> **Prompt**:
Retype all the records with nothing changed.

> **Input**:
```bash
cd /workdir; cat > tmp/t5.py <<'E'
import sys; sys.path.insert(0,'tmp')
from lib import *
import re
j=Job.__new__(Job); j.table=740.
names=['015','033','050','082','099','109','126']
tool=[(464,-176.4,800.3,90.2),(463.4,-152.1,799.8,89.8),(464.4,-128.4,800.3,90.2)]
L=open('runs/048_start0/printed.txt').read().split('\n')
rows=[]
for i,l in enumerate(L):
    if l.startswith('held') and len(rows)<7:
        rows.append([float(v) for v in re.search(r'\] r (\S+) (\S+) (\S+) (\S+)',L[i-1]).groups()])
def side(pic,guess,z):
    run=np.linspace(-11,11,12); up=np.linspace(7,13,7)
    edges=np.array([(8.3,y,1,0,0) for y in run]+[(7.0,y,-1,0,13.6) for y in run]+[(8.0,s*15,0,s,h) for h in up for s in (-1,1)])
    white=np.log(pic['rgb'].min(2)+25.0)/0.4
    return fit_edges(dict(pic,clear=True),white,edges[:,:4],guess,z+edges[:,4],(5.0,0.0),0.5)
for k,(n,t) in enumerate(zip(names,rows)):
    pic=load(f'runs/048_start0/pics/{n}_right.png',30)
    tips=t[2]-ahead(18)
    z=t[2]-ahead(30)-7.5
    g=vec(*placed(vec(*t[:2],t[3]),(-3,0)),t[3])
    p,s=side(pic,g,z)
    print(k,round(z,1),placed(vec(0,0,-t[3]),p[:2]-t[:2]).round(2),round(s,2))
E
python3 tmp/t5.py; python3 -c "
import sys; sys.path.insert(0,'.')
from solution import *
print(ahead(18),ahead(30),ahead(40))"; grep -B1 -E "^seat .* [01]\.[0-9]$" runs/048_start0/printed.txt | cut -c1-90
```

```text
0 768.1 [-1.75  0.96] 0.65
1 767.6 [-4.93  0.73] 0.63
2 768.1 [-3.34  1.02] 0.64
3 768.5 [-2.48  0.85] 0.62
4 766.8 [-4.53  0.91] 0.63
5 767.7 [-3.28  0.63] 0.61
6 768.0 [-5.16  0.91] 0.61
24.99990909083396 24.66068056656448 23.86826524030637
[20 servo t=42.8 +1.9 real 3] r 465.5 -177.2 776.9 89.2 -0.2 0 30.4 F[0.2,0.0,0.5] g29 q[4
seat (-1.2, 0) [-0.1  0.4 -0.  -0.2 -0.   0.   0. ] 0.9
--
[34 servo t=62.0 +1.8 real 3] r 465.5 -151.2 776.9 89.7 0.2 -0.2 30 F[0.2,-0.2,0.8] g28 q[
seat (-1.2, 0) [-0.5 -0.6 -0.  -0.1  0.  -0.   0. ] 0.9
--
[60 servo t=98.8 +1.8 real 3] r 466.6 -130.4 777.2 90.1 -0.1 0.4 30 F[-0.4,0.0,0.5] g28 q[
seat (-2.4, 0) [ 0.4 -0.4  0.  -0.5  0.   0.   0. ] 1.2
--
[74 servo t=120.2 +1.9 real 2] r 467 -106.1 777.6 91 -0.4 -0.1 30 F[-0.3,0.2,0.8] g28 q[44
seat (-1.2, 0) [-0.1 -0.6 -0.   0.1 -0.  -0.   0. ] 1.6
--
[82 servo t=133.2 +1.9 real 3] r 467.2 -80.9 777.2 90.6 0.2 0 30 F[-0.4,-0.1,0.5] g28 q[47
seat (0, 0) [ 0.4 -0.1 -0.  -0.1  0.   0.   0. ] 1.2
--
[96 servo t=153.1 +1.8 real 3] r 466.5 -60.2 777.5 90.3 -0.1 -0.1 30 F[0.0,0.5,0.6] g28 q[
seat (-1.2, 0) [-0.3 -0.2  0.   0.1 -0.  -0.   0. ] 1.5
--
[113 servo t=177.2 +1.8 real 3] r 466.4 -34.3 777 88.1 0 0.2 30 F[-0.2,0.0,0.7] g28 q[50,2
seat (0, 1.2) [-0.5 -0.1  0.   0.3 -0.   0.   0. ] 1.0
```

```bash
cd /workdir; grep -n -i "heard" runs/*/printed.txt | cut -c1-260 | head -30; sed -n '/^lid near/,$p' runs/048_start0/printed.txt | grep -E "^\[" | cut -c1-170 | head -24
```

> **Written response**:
```bash
cd /workdir; cat > tmp/t5.py <<'E'
import sys; sys.path.insert(0,'tmp')
from lib import *
import re
j=Job.__new__(Job); j.table=740.
names=['015','033','050','082','099','109','126']
tool=[(464,-176.4,800.3,90.2),(463.4,-152.1,799.8,89.8),(464.4,-128.4,800.3,90.2)]
L=open('runs/048_start0/printed.txt').read().split('\n')
rows=[]
for i,l in enumerate(L):
    if l.startswith('held') and len(rows)<7:
        rows.append([float(v) for v in re.search(r'\] r (\S+) (\S+) (\S+) (\S+)',L[i-1]).groups()])
def side(pic,guess,z):
    run=np.linspace(-11,11,12); up=np.linspace(7,13,7)
    edges=np.array([(8.3,y,1,0,0) for y in run]+[(7.0,y,-1,0,13.6) for y in run]+[(8.0,s*15,0,s,h) for h in up for s in (-1,1)])
    white=np.log(pic['rgb'].min(2)+25.0)/0.4
    return fit_edges(dict(pic,clear=True),white,edges[:,:4],guess,z+edges[:,4],(5.0,0.0),0.5)
for k,(n,t) in enumerate(zip(names,rows)):
    pic=load(f'runs/048_start0/pics/{n}_right.png',30)
    tips=t[2]-ahead(18)
    z=t[2]-ahead(30)-7.5
    g=vec(*placed(vec(*t[:2],t[3]),(-3,0)),t[3])
    p,s=side(pic,g,z)
    print(k,round(z,1),placed(vec(0,0,-t[3]),p[:2]-t[:2]).round(2),round(s,2))
E
python3 tmp/t5.py; python3 -c "
import sys; sys.path.insert(0,'.')
from solution import *
print(ahead(18),ahead(30),ahead(40))"; grep -B1 -E "^seat .* [01]\.[0-9]$" runs/048_start0/printed.txt | cut -c1-90
```

```text
0 768.1 [-1.75  0.96] 0.65
1 767.6 [-4.93  0.73] 0.63
2 768.1 [-3.34  1.02] 0.64
3 768.5 [-2.48  0.85] 0.62
4 766.8 [-4.53  0.91] 0.63
5 767.7 [-3.28  0.63] 0.61
6 768.0 [-5.16  0.91] 0.61
24.99990909083396 24.66068056656448 23.86826524030637
[20 servo t=42.8 +1.9 real 3] r 465.5 -177.2 776.9 89.2 -0.2 0 30.4 F[0.2,0.0,0.5] g29 q[4
seat (-1.2, 0) [-0.1  0.4 -0.  -0.2 -0.   0.   0. ] 0.9
--
[34 servo t=62.0 +1.8 real 3] r 465.5 -151.2 776.9 89.7 0.2 -0.2 30 F[0.2,-0.2,0.8] g28 q[
seat (-1.2, 0) [-0.5 -0.6 -0.  -0.1  0.  -0.   0. ] 0.9
--
[60 servo t=98.8 +1.8 real 3] r 466.6 -130.4 777.2 90.1 -0.1 0.4 30 F[-0.4,0.0,0.5] g28 q[
seat (-2.4, 0) [ 0.4 -0.4  0.  -0.5  0.   0.   0. ] 1.2
--
[74 servo t=120.2 +1.9 real 2] r 467 -106.1 777.6 91 -0.4 -0.1 30 F[-0.3,0.2,0.8] g28 q[44
seat (-1.2, 0) [-0.1 -0.6 -0.   0.1 -0.  -0.   0. ] 1.6
--
[82 servo t=133.2 +1.9 real 3] r 467.2 -80.9 777.2 90.6 0.2 0 30 F[-0.4,-0.1,0.5] g28 q[47
seat (0, 0) [ 0.4 -0.1 -0.  -0.1  0.   0.   0. ] 1.2
--
[96 servo t=153.1 +1.8 real 3] r 466.5 -60.2 777.5 90.3 -0.1 -0.1 30 F[0.0,0.5,0.6] g28 q[
seat (-1.2, 0) [-0.3 -0.2  0.   0.1 -0.  -0.   0. ] 1.5
--
[113 servo t=177.2 +1.8 real 3] r 466.4 -34.3 777 88.1 0 0.2 30 F[-0.2,0.0,0.7] g28 q[50,2
seat (0, 1.2) [-0.5 -0.1  0.   0.3 -0.   0.   0. ] 1.0
```

```bash
cd /workdir; grep -n -i "heard" runs/*/printed.txt | cut -c1-260 | head -30; sed -n '/^lid near/,$p' runs/048_start0/printed.txt | grep -E "^\[" | cut -c1-170 | head -24
```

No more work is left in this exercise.